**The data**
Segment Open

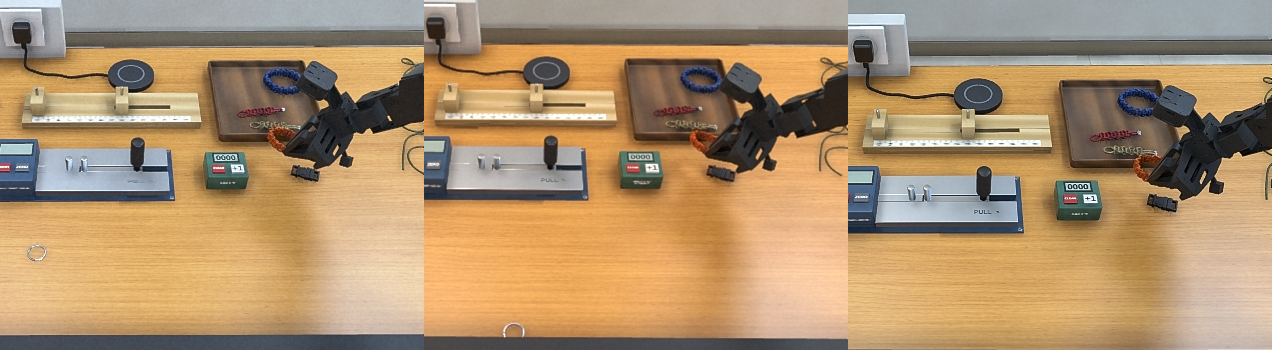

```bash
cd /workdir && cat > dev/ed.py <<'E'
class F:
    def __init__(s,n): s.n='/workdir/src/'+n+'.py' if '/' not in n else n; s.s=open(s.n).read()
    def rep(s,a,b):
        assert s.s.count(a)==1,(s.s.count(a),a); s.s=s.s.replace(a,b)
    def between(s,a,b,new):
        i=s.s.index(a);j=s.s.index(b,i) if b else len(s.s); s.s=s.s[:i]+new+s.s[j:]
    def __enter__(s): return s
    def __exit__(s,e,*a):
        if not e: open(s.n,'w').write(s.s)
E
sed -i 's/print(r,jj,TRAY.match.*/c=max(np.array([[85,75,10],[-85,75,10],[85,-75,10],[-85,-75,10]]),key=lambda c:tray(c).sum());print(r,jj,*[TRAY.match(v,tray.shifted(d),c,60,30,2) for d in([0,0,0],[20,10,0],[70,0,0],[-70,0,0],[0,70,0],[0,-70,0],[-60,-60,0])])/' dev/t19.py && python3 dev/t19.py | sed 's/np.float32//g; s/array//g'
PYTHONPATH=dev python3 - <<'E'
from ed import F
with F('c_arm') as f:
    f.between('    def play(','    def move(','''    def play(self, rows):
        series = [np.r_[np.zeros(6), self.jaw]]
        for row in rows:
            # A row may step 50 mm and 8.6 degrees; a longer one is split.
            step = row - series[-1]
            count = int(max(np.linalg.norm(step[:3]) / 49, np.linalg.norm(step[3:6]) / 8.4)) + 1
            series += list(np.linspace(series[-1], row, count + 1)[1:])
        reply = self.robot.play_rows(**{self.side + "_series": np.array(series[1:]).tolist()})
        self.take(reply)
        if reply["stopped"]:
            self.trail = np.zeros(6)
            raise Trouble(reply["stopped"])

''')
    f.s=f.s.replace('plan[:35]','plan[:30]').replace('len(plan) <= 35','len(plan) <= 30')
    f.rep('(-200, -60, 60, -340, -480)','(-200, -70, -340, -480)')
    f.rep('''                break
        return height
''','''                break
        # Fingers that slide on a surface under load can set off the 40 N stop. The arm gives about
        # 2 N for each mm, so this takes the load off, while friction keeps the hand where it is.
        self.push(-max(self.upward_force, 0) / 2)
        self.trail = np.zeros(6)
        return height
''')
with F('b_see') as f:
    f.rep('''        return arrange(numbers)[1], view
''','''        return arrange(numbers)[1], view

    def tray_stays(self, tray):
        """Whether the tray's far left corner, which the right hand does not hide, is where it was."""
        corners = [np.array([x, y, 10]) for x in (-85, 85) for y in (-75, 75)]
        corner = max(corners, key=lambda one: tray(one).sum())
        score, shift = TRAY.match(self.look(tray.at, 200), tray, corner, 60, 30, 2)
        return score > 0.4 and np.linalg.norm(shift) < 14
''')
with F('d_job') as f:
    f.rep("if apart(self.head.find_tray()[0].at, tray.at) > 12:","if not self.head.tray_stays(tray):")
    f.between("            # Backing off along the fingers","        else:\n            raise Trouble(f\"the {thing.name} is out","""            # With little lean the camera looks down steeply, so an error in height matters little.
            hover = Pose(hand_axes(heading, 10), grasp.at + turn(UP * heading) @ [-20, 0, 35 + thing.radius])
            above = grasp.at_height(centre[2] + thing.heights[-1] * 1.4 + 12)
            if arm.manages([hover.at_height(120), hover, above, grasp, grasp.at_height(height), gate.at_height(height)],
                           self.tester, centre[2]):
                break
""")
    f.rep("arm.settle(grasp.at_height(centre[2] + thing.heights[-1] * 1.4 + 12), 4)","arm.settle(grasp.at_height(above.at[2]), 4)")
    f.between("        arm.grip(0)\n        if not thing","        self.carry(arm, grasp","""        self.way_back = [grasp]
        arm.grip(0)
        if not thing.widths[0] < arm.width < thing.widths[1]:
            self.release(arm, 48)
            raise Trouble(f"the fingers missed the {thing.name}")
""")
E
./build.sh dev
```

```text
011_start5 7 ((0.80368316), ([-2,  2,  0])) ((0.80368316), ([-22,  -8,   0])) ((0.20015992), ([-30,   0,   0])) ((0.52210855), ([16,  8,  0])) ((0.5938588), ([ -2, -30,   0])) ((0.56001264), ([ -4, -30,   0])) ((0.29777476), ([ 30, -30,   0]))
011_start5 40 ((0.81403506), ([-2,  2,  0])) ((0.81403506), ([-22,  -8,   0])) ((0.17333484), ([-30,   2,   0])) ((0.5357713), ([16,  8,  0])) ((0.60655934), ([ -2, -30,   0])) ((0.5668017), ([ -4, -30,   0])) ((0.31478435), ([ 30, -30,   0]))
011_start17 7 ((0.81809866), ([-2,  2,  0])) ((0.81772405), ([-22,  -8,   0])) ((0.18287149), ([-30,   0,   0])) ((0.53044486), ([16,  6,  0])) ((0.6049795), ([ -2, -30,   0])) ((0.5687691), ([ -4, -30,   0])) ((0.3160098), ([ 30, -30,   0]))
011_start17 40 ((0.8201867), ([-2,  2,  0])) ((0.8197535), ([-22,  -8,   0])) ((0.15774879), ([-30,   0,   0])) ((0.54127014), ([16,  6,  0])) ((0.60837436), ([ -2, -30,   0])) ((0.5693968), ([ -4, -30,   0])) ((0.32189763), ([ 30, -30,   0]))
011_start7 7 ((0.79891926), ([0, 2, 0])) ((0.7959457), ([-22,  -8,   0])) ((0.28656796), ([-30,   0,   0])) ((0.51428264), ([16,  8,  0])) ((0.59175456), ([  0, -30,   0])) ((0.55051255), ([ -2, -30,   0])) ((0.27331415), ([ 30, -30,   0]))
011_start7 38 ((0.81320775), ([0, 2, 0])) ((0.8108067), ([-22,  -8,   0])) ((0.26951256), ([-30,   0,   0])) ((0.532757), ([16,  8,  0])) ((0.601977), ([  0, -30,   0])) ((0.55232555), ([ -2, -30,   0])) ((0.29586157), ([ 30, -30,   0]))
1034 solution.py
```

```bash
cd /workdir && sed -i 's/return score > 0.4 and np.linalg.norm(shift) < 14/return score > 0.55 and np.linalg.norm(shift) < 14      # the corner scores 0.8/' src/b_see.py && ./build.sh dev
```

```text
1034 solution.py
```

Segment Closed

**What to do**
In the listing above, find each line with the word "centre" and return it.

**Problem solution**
            above = grasp.at_height(centre[2] + thing.heights[-1] * 1.4 + 12)
                           self.tester, centre[2]):
    f.rep("arm.settle(grasp.at_height(centre[2] + thing.heights[-1] * 1.4 + 12), 4)","arm.settle(grasp.at_height(above.at[2]), 4)")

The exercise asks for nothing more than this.